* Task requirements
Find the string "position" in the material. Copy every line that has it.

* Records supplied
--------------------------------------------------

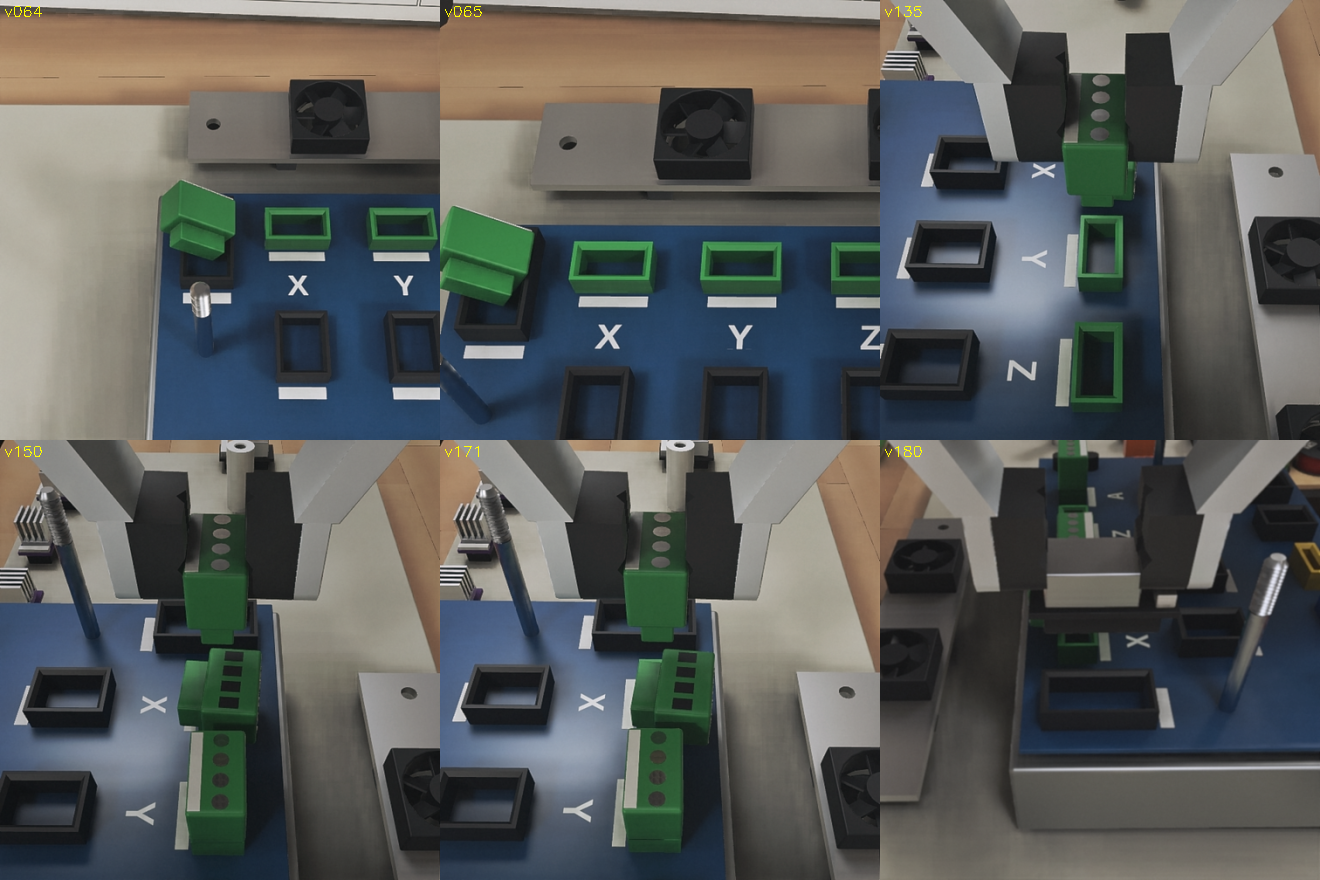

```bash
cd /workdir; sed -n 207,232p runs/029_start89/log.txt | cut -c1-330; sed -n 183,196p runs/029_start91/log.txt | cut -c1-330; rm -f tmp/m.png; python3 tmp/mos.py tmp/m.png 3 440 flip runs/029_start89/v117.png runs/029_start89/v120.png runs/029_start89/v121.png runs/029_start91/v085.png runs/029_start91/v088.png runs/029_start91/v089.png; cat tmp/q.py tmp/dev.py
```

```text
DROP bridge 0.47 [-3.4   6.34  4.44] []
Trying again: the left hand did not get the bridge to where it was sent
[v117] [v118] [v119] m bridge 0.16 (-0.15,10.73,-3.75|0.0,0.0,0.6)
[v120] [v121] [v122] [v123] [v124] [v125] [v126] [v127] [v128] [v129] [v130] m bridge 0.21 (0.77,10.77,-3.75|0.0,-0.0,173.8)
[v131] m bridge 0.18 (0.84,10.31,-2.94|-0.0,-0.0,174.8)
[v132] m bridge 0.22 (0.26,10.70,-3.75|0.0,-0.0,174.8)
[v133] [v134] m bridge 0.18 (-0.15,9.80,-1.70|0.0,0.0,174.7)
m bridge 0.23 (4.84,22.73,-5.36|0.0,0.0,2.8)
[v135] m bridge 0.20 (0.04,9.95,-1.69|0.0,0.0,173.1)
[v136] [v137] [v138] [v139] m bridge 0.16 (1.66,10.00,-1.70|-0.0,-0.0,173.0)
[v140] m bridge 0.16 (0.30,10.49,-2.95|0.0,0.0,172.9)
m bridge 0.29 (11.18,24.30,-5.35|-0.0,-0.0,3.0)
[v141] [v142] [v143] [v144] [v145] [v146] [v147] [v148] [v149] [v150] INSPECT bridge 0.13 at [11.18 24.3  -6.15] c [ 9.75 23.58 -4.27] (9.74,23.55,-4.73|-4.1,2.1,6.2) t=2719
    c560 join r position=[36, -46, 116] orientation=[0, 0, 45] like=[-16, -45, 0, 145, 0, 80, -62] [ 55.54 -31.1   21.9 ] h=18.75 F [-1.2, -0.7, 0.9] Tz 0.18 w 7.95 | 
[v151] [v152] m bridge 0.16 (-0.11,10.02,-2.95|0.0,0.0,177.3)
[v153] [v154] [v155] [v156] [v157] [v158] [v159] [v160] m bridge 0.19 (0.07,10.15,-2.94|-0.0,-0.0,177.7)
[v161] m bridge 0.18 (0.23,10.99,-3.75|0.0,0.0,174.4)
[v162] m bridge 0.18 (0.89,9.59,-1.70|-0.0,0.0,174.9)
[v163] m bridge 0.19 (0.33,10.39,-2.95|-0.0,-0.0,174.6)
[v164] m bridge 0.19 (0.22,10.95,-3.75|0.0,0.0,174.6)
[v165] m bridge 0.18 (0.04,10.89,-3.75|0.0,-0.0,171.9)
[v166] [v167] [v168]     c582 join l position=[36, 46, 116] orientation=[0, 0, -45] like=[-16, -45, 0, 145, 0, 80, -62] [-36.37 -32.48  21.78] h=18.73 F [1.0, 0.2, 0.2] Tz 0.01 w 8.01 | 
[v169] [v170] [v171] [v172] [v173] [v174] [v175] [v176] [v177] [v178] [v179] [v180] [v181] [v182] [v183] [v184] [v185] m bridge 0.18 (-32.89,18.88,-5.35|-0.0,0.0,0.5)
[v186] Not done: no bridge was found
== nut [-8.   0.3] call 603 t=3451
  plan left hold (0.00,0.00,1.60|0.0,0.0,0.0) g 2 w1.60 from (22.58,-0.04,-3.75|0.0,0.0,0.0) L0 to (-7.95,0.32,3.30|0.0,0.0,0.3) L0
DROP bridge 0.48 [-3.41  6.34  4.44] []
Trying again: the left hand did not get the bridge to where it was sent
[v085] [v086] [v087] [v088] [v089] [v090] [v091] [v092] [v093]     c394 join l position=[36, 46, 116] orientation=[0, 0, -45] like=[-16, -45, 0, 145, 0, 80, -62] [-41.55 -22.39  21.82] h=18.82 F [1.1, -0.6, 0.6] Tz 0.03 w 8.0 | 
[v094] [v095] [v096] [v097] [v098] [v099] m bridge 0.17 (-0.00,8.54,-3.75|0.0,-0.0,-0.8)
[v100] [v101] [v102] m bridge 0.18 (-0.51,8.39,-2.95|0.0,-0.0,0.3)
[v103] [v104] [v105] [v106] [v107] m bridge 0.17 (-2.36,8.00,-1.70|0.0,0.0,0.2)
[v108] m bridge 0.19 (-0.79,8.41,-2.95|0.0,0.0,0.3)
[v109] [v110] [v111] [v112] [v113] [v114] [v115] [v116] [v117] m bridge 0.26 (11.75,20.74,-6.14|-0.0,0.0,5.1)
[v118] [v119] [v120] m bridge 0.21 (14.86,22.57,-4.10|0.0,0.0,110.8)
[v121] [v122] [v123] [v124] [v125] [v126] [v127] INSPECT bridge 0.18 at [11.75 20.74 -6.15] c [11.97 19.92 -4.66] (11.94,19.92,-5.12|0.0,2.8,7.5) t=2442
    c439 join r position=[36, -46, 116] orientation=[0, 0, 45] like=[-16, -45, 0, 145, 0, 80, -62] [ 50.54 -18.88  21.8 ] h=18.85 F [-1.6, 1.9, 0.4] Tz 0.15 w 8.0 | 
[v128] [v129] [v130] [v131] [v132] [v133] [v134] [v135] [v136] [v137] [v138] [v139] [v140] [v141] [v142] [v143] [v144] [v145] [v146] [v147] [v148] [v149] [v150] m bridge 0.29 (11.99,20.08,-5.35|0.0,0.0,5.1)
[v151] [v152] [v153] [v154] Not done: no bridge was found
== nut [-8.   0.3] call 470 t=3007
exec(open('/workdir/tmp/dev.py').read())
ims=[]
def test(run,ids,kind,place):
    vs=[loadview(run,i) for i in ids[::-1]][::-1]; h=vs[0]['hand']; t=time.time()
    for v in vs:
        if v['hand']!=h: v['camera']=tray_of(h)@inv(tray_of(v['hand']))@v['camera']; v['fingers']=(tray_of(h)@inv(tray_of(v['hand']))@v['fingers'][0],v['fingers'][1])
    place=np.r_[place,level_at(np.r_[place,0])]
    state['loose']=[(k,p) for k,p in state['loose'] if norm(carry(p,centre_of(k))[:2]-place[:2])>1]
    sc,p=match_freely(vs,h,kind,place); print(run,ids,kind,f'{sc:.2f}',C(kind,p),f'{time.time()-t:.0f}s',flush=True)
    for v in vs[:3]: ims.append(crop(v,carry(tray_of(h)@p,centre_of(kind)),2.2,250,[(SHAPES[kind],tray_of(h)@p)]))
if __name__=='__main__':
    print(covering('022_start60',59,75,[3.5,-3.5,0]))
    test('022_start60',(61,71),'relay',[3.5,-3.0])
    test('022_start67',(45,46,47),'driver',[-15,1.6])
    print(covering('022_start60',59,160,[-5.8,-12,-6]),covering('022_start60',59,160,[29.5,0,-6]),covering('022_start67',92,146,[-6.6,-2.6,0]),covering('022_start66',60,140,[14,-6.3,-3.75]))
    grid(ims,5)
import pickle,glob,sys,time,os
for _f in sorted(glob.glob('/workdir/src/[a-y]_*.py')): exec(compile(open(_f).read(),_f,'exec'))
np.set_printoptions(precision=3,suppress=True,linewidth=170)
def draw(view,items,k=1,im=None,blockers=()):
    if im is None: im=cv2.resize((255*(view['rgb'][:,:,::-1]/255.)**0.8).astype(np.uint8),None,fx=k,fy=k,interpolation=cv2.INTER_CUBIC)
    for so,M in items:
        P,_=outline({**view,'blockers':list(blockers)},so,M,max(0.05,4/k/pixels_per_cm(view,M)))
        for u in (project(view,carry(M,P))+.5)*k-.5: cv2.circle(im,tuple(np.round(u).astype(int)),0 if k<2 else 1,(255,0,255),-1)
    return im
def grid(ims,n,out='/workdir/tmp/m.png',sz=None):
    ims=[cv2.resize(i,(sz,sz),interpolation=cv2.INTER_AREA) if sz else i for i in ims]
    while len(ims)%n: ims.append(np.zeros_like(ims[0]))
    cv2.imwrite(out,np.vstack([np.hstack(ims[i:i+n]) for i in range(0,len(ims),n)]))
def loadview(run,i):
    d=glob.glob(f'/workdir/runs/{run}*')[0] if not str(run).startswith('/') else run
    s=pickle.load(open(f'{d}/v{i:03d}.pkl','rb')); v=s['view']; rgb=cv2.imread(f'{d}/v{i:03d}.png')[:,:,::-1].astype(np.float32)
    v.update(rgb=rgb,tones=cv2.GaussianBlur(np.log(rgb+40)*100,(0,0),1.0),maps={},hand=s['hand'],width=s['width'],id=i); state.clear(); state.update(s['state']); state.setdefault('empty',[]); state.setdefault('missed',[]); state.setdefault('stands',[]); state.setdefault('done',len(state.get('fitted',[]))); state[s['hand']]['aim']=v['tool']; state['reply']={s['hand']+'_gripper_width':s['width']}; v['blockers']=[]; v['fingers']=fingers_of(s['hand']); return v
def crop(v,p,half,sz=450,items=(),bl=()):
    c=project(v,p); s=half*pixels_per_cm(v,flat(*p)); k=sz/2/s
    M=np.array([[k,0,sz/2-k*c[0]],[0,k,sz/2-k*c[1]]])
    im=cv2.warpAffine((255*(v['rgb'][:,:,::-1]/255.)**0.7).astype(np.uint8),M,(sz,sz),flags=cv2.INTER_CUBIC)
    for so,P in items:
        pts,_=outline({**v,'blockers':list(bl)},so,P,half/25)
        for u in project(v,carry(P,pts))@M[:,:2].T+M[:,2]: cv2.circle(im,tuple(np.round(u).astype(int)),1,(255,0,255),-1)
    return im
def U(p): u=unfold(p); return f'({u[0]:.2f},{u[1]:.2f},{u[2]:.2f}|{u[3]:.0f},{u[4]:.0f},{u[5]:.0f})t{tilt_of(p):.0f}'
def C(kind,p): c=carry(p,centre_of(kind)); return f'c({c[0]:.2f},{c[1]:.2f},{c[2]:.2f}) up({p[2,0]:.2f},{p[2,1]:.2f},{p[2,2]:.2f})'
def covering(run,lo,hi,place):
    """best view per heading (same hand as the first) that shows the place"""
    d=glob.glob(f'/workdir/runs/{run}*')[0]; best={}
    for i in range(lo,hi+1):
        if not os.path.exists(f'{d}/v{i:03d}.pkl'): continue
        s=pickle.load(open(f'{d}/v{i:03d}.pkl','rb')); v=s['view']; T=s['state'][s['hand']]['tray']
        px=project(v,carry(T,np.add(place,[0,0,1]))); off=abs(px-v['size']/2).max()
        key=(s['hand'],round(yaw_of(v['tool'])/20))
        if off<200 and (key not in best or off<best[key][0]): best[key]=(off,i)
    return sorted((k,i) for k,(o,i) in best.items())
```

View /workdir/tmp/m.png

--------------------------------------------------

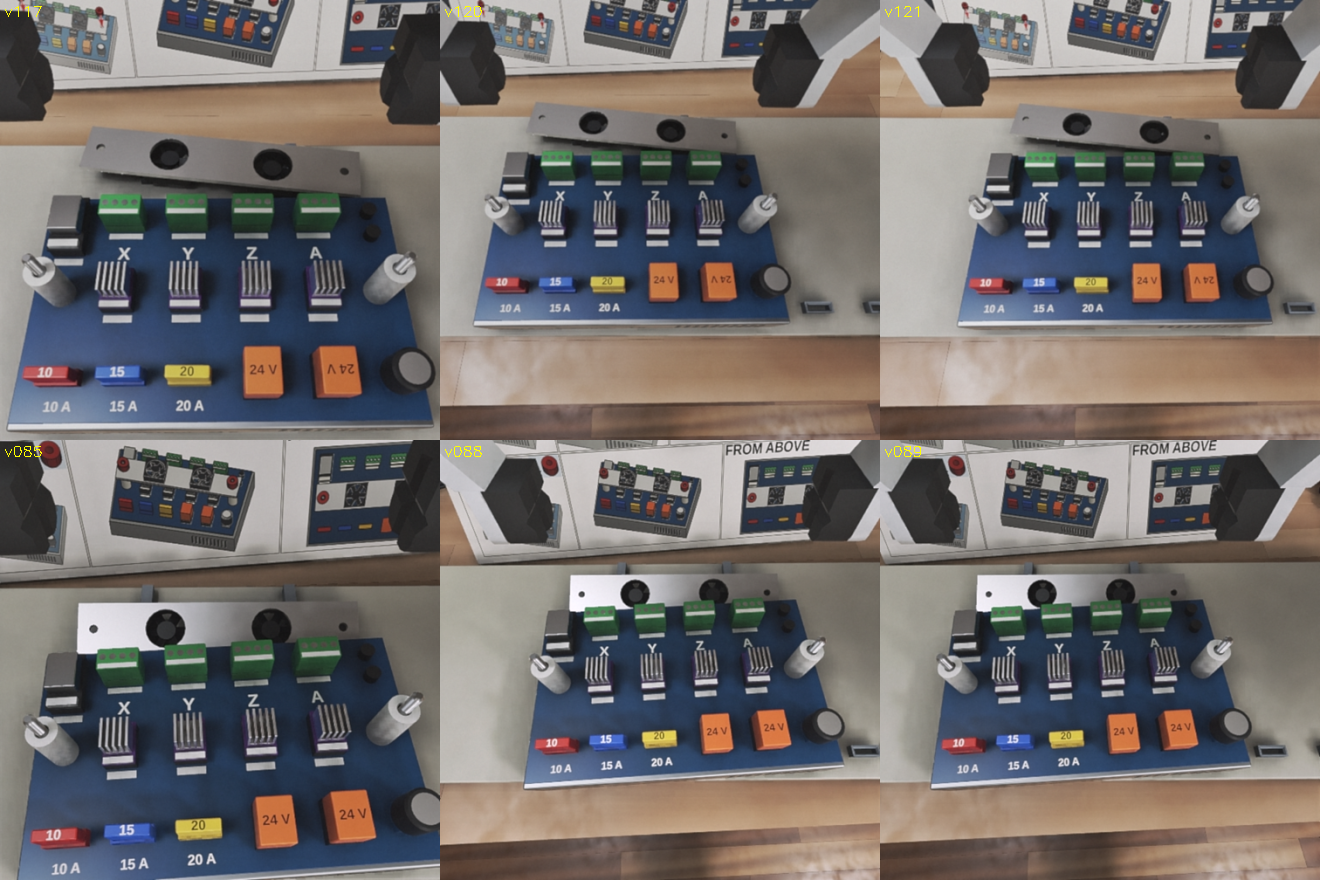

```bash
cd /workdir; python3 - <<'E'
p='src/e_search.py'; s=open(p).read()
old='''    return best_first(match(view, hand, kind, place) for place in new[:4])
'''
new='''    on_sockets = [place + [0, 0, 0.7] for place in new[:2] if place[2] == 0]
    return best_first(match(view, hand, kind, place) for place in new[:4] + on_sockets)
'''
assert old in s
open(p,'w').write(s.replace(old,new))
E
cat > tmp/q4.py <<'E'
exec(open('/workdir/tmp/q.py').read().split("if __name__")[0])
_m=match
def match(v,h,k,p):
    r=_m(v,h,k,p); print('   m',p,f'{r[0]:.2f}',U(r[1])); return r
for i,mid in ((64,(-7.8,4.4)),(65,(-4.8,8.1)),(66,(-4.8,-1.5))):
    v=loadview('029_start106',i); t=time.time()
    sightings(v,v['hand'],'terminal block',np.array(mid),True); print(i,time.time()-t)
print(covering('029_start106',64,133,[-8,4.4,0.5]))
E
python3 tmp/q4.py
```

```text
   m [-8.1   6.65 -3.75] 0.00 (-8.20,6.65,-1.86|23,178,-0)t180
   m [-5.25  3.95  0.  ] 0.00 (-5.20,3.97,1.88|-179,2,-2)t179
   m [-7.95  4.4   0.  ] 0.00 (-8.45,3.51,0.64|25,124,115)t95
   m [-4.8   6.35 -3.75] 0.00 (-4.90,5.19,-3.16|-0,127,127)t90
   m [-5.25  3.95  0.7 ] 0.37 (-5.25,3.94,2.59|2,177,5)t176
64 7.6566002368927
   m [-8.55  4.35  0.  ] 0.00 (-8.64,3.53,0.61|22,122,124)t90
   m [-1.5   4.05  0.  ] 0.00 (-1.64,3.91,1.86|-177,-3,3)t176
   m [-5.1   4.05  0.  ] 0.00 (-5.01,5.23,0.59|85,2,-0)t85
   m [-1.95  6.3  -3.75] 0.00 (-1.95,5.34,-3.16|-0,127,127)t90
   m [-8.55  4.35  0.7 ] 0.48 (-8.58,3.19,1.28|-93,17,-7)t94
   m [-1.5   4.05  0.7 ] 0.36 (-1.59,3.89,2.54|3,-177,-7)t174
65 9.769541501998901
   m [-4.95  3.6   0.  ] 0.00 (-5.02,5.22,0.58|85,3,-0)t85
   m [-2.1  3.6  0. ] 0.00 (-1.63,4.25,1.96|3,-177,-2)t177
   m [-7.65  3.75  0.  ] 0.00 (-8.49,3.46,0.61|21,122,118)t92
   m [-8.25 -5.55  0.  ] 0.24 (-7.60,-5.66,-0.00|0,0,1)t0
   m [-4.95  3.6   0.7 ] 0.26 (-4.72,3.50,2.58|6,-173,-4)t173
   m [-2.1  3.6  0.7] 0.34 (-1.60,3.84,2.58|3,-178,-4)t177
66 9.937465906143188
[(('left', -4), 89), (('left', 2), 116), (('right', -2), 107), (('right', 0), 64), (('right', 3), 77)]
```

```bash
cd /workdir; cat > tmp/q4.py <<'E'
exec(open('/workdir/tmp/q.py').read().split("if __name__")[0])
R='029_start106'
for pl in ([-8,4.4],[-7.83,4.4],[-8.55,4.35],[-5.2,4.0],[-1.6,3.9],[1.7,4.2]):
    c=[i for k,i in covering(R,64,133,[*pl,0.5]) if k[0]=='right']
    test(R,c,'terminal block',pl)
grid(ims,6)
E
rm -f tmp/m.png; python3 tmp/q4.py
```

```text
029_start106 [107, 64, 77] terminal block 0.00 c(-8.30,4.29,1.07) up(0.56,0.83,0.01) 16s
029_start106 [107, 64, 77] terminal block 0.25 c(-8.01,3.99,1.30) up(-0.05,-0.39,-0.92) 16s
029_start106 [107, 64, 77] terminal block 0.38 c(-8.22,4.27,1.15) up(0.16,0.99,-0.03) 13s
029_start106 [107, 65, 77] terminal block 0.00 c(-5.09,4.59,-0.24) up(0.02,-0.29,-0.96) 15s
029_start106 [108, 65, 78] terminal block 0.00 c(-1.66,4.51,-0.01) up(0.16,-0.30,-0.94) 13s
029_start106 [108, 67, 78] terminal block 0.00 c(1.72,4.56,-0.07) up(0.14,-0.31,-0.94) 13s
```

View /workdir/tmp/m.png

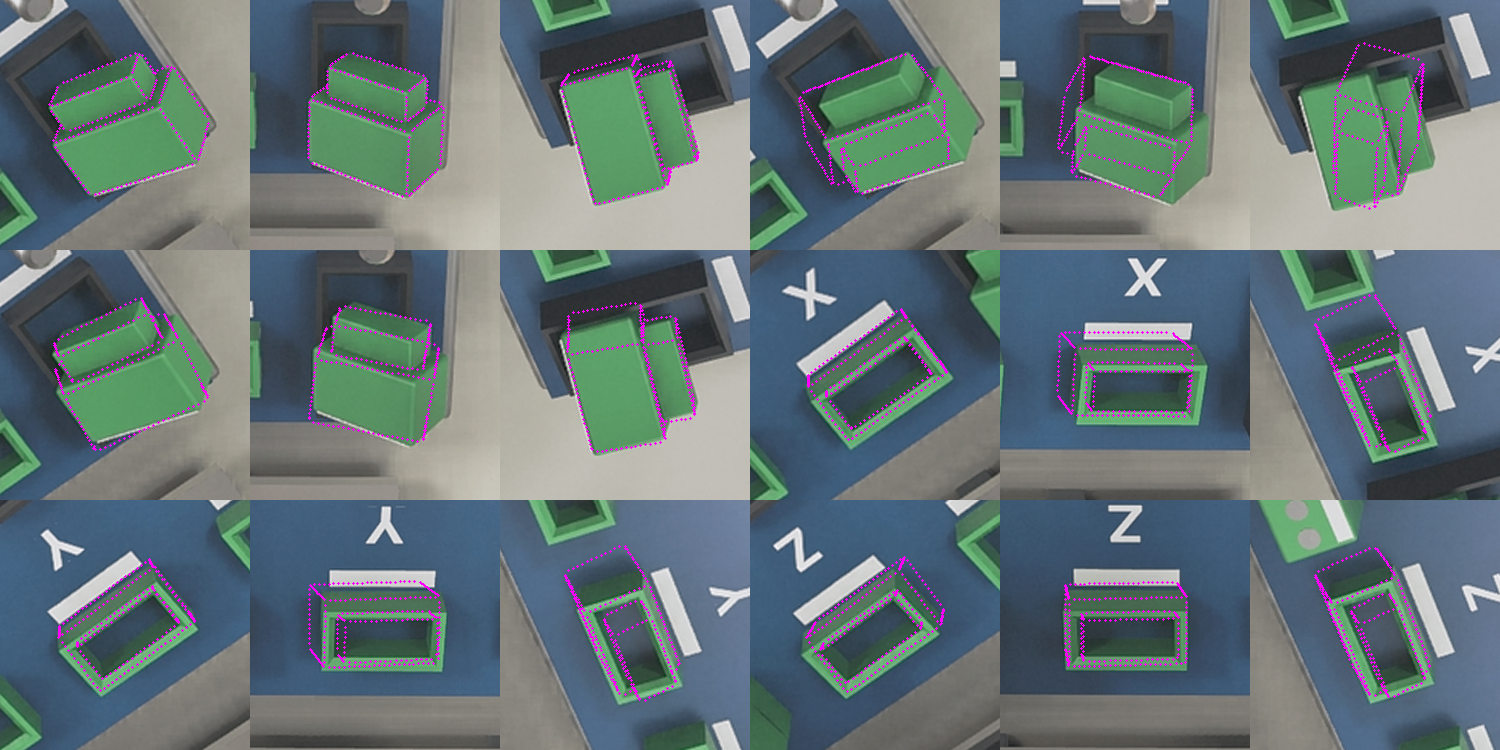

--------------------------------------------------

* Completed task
    c560 join r position=[36, -46, 116] orientation=[0, 0, 45] like=[-16, -45, 0, 145, 0, 80, -62] [ 55.54 -31.1   21.9 ] h=18.75 F [-1.2, -0.7, 0.9] Tz 0.18 w 7.95 | 
[v166] [v167] [v168]     c582 join l position=[36, 46, 116] orientation=[0, 0, -45] like=[-16, -45, 0, 145, 0, 80, -62] [-36.37 -32.48  21.78] h=18.73 F [1.0, 0.2, 0.2] Tz 0.01 w 8.01 | 
[v085] [v086] [v087] [v088] [v089] [v090] [v091] [v092] [v093]     c394 join l position=[36, 46, 116] orientation=[0, 0, -45] like=[-16, -45, 0, 145, 0, 80, -62] [-41.55 -22.39  21.82] h=18.82 F [1.1, -0.6, 0.6] Tz 0.03 w 8.0 | 
    c439 join r position=[36, -46, 116] orientation=[0, 0, 45] like=[-16, -45, 0, 145, 0, 80, -62] [ 50.54 -18.88  21.8 ] h=18.85 F [-1.6, 1.9, 0.4] Tz 0.15 w 8.0 | 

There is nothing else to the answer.